TLS certificates are a cornerstone of internet trust, enabling encrypted communication by validating that a website or service is genuine. If misused, such certificates can facilitate “man-in-the-middle” attacks, where attackers intercept and potentially alter data between users and a service. In this case, experts warned that the wrongly issued certificates could have allowed impersonation of Cloudflare’s DNS service, undermining trust in one of the most widely used security infrastructures on the internet.

Fina’s official explanation was that the certificates were generated as part of “internal testing” in a production environment, and that a human error occurred when inputting the IP address. The agency insisted that no private keys or certificates were left on its systems, that the keys were destroyed after testing, and that no end users or services were ever exposed to real risk.

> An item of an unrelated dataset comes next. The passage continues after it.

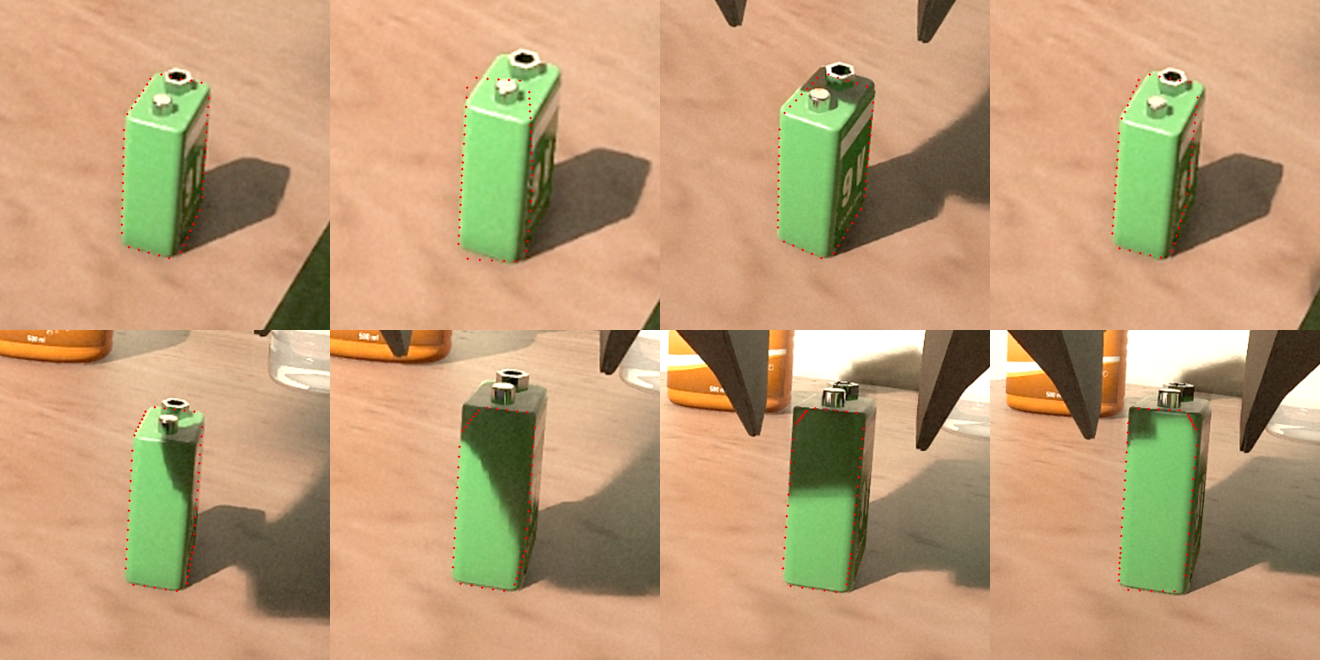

It framed the incident as an isolated mistake, promising to update its procedures to avoid similar errors in the future.

Despite this reassurance, the situation exposed serious shortcomings. First, Cloudflare discovered the problem only after the community flagged unusual entries in Certificate Transparency (CT) logs, months after the certificates were issued. Cloudflare itself admitted that its monitoring systems were insufficient to detect certificates issued solely for IP addresses without associated domains. In effect, Cloudflare “missed” the problem three times: by not tracking IP-based certificates, by failing to filter anomalies properly, and by not having sufficient alerts to catch the irregularity.

Second, Microsoft’s systems also allowed the certificates to be trusted for months within its Windows and Edge ecosystem. Unlike Google Chrome, Mozilla Firefox, or Apple Safari, which do not trust Fina’s root certificate authority, Microsoft automatically includes Fina Root CA in its trusted root program. This meant that millions of Windows users were theoretically vulnerable until Microsoft intervened and revoked the problematic certificates.

The incident sparked alarm among cybersecurity professionals. Analysts such as Marko Rakar and Lucijan Carić called it an unprecedented breach of trust, warning that Fina had undermined its role as a certificate authority. Comparisons were drawn to past incidents, such as the DigiNotar breach in 2011, which shook global confidence in certificate authorities. The fact that four months passed before the error was detected highlighted the fragility of the internet’s trust model.

Ultimately, the case illustrates systemic weaknesses across multiple actors. Fina erred by issuing certificates it had no authority over, Cloudflare failed to promptly detect the anomaly, and Microsoft’s permissive trust model prolonged the risk. While no evidence of misuse has been found, the episode serves as a cautionary tale of how a single misstep in certificate issuance can escalate into a global internet security concern, raising questions about oversight, accountability, and the resilience of the trust-based TLS ecosystem.